If Carl Molinaro had been alive this Sunday, he would have still been a fairly young man of 42. Perhaps this morning, a warm Saturday in September, he would have headed out to church with his 13 year old daughter and his 10 year old son. Maybe the afternoon would have been spent off at a movie or the mall, or just lazing about in the yard. Unfortunately, due to the cruel attacks of September 11, 2001, Carl's children really never knew him at all.

"Everybody that knew Carl loved Carl, especially me," said Donna Molinaro, in an interview in October, 2001. A year later, she wrote, "I will love you with all my heart until the end of time. You stole my heart at 15 and it will be yours forever." Mrs. Molinaro is the widow of firefighter Carl Molinaro. He died in New York City in the collapse of One World Trade Center while aiding building evacuation with Ladder Company 2, on September 11, 2001. Nearly 15,000 lives were saved through evacuation that fateful morning.

Carl was only 32. His newborn son was just three weeks old, and his daughter only 3 at the time of the attack on America. A native of Brooklyn, he had moved to Tottenville on Staten Island in his childhood, played football for Tottenville High, and was raising his family in the same neighborhood.
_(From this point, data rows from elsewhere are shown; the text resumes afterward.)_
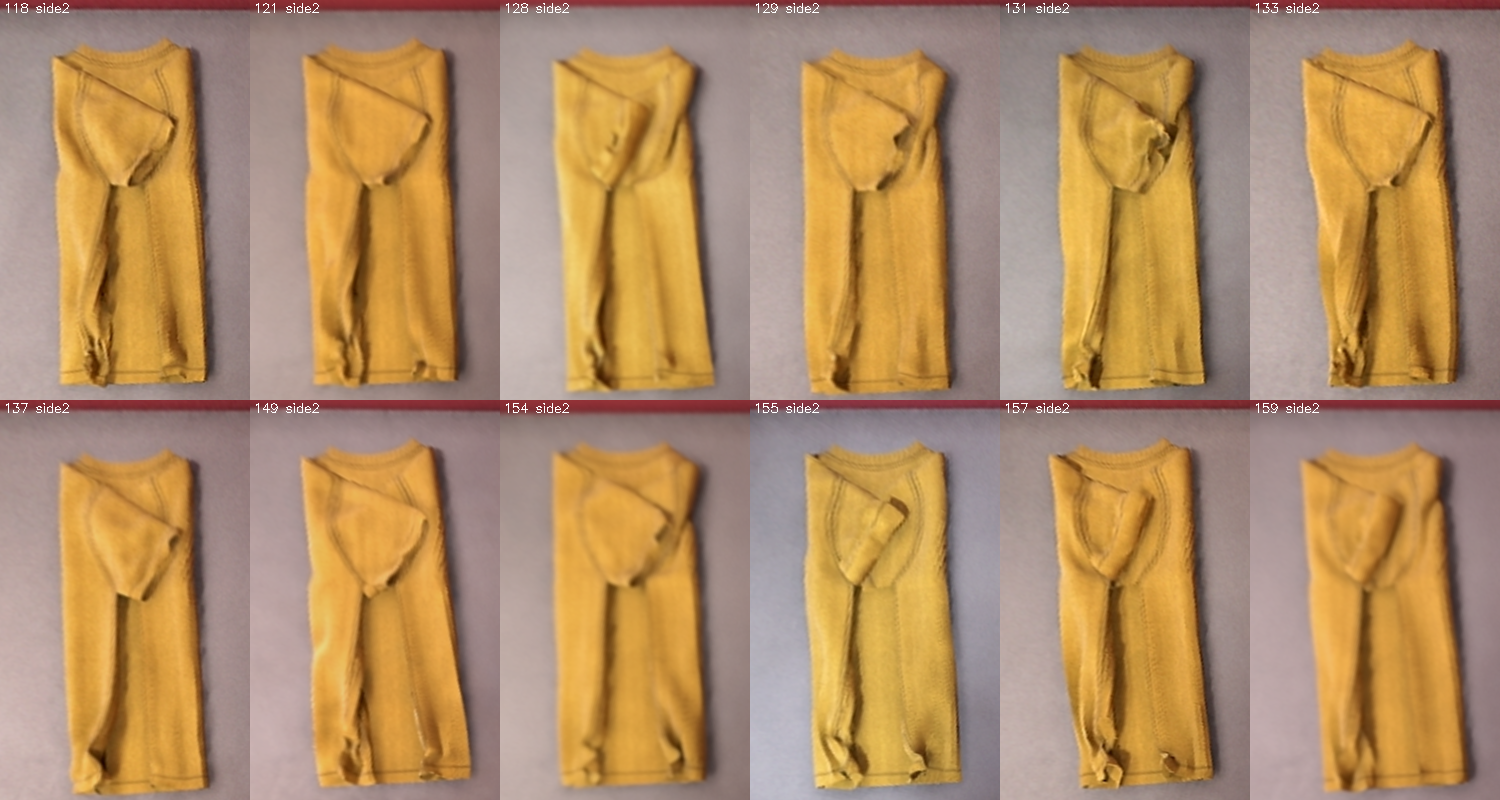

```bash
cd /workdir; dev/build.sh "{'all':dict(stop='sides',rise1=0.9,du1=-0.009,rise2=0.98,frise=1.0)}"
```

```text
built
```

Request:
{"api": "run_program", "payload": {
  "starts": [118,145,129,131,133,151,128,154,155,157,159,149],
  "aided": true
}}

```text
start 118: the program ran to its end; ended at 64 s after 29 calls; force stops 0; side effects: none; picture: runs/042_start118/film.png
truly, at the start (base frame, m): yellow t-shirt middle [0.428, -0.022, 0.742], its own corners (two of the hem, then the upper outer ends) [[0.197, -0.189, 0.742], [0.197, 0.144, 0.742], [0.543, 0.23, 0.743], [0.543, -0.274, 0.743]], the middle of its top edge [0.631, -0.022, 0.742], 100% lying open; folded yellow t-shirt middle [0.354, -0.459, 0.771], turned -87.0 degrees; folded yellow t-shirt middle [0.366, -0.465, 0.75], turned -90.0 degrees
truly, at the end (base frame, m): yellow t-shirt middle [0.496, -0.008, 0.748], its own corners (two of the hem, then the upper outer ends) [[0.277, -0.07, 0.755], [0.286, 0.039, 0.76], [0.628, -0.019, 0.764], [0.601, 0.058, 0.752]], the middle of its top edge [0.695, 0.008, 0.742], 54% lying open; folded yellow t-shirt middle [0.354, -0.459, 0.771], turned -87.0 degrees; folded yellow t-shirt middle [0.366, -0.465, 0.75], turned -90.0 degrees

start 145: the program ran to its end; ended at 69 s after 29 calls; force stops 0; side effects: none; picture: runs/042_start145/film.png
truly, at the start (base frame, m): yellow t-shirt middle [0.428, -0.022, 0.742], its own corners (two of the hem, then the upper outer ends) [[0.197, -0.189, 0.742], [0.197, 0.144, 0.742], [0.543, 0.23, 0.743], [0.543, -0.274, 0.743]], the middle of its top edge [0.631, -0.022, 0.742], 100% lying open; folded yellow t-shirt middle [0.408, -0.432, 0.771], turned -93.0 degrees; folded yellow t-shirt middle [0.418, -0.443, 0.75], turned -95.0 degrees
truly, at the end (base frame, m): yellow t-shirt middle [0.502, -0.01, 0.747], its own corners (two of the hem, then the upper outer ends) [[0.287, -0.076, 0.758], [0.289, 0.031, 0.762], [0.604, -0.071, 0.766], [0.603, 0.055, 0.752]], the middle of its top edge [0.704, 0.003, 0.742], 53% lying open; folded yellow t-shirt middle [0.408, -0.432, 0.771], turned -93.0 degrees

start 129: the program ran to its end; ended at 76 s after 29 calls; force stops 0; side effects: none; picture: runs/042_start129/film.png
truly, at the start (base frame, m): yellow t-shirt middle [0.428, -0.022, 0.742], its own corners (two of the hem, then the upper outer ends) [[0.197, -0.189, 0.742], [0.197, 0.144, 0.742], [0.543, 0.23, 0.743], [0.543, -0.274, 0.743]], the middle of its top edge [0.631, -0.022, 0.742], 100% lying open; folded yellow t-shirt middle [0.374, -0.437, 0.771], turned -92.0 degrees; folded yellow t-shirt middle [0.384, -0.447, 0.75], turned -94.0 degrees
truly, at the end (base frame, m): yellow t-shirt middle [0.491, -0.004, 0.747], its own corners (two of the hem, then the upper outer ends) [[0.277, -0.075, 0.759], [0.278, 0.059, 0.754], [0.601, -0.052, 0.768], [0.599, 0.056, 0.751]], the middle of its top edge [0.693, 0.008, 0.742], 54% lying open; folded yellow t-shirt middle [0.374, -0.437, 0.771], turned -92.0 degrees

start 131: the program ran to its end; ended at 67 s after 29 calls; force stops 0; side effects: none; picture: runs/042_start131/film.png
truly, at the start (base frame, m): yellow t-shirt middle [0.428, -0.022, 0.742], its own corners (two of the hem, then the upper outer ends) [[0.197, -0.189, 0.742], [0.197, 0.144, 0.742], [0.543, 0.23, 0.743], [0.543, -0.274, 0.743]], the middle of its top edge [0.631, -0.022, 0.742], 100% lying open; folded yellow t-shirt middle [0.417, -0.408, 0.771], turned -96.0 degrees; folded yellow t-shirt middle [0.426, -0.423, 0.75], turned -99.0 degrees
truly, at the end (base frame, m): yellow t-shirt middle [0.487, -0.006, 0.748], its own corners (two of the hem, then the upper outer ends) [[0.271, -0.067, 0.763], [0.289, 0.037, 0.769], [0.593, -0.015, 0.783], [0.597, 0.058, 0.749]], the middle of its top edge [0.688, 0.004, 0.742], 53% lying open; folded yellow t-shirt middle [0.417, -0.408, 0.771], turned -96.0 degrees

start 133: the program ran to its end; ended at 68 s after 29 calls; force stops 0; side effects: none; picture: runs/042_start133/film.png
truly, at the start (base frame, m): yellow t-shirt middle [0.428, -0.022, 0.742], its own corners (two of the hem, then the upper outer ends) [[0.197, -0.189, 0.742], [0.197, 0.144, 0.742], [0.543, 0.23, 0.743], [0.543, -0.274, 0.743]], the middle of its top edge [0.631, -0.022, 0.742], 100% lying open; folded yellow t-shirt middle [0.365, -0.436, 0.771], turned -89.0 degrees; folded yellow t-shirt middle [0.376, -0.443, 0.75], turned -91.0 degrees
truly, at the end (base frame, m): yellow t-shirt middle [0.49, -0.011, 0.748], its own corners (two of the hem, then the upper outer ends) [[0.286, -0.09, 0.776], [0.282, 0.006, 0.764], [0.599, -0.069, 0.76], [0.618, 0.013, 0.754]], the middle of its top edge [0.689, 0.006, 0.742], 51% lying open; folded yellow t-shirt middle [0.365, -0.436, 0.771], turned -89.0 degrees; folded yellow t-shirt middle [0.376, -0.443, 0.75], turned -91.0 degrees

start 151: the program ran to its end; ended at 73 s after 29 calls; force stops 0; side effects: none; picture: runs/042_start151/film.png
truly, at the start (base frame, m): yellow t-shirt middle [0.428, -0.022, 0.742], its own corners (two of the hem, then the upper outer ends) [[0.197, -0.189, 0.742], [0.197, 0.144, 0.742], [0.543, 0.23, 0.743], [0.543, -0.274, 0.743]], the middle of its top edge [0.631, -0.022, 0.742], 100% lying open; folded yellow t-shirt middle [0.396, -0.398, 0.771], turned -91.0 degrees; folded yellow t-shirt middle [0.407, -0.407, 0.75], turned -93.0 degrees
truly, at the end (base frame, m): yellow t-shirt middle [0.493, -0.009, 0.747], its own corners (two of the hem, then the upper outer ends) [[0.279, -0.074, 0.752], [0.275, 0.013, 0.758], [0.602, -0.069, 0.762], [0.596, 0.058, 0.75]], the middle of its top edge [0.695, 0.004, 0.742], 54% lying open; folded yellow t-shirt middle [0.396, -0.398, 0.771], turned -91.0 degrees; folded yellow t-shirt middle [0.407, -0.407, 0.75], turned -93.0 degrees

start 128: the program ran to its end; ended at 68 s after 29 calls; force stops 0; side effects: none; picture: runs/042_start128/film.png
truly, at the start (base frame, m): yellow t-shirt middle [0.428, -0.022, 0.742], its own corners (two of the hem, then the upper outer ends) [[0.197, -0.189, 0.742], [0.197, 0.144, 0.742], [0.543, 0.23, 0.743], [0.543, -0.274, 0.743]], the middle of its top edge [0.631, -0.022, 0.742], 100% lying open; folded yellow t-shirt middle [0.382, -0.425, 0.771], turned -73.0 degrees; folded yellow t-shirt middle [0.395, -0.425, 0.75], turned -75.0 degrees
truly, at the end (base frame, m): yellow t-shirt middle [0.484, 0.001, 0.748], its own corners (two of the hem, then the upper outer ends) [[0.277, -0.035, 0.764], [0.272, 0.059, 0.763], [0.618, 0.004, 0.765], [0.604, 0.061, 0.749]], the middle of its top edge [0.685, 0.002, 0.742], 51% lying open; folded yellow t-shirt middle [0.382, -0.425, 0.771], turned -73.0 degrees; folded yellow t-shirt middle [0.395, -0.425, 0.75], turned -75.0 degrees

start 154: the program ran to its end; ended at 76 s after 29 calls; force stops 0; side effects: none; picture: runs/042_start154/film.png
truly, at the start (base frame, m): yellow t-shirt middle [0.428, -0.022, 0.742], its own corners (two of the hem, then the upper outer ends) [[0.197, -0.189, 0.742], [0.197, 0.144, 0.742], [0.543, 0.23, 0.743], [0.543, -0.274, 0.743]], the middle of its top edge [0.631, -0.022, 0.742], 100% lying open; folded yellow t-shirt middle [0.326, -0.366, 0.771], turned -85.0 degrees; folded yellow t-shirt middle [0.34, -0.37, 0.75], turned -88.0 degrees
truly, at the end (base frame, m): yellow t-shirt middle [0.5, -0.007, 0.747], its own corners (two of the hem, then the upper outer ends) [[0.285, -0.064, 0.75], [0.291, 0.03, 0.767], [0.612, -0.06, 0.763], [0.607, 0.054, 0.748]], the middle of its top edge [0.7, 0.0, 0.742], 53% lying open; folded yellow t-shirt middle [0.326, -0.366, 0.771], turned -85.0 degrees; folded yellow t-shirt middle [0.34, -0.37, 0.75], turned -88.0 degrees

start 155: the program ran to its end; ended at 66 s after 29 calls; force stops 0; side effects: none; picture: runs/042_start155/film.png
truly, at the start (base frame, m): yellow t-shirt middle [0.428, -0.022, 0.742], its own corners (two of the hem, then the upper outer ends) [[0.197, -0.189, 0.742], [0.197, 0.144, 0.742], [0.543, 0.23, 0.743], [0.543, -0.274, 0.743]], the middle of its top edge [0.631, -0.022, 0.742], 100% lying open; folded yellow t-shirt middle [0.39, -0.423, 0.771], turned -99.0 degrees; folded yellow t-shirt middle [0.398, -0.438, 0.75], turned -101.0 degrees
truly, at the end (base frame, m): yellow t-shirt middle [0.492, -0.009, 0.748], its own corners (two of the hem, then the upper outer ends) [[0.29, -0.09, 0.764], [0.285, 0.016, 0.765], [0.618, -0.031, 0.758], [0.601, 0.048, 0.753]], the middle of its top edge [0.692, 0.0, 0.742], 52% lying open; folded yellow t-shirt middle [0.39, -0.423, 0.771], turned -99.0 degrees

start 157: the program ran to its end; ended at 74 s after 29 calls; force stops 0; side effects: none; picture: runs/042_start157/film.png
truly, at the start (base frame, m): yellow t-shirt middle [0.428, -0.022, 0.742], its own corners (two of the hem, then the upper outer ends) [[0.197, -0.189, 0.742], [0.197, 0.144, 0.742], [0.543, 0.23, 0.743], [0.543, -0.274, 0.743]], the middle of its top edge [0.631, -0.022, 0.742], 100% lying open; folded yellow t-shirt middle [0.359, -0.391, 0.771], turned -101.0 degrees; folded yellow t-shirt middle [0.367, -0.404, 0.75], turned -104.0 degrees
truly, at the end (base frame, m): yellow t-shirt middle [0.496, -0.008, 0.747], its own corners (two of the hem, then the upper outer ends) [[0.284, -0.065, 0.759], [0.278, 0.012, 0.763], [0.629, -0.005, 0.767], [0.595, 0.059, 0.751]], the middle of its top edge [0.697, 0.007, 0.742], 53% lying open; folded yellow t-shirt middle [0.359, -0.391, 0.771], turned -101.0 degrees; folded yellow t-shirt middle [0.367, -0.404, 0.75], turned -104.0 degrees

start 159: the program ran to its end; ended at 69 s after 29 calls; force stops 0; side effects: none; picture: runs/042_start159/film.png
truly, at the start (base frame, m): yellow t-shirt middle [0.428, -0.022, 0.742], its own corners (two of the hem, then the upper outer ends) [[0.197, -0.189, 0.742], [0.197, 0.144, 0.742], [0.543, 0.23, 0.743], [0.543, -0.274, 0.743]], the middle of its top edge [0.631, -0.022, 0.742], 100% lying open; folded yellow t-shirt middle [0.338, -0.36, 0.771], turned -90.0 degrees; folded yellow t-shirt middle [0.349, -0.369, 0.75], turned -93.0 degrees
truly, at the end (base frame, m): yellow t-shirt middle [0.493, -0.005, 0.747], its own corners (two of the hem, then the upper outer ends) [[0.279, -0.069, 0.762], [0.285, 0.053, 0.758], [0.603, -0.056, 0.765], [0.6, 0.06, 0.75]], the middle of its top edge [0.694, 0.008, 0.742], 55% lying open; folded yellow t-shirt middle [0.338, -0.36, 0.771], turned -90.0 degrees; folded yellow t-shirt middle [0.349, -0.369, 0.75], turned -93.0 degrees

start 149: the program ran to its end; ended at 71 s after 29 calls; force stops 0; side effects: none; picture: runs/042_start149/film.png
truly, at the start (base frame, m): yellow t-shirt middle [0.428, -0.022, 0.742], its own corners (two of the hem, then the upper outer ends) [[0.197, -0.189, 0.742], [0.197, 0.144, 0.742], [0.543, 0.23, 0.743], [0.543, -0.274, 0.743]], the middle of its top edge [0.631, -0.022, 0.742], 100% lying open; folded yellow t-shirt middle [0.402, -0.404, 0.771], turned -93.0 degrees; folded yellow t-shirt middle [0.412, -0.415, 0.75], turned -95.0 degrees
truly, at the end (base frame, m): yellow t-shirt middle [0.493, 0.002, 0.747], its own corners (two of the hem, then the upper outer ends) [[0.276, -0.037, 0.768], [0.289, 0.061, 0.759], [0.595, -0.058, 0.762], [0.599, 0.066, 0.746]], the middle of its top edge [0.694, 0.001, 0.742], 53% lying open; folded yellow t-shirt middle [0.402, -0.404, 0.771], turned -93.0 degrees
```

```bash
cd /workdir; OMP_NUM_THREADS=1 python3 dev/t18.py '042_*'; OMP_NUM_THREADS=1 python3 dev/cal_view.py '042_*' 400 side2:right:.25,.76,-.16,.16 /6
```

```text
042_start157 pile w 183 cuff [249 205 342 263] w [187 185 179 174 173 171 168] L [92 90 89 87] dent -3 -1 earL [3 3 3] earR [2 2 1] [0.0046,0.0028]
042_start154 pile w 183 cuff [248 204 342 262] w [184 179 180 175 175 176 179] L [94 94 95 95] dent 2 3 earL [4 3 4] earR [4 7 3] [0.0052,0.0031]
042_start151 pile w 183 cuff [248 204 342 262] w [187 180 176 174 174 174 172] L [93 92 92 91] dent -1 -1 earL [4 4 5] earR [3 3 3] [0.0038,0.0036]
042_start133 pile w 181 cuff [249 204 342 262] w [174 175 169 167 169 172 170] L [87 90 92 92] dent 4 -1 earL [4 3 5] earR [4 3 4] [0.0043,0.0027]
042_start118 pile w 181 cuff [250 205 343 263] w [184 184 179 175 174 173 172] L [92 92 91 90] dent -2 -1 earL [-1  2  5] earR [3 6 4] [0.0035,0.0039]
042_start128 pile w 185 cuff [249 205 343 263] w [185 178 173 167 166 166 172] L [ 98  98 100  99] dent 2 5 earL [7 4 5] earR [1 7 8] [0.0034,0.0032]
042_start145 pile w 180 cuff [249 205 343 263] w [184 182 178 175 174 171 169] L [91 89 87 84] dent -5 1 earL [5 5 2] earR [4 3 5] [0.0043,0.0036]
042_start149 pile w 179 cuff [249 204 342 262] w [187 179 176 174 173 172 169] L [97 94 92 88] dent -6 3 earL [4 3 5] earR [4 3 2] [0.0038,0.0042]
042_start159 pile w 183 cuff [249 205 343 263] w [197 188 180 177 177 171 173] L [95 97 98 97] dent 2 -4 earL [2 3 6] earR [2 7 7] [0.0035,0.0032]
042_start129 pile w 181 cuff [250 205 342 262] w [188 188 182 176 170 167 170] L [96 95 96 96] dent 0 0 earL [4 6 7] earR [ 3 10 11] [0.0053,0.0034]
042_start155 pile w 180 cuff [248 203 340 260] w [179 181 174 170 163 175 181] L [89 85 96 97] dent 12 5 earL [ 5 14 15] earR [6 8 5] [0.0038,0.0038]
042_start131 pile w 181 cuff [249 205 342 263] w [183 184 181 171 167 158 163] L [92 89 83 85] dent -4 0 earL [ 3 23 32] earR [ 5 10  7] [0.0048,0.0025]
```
Carl was remembered by famous writer Kurt Vonnegut at a Memorial Service held on October 23, 2001. In that speech, Vonnegut--whose own life and house had been saved by firfighters just two years earlier--referred to an earlier quote of his, "I can think of no more stirring symbol of man's humanity to man than a fire truck."

Clearly, Carl was as taken by firefighting as was Vonnegut, moving from working in his Dad's New Jersey furniture factory to learning to be a firefighter in his late 20's. His life and contribution to the survivors of 9/11 is memorialized in nearly 2,000 online tributes to him, including one at the New York Times.

These tributes are part of Project 2996, an online initiative which remembers the victims of the terrorist attacks upon the United States on 9/11/2001.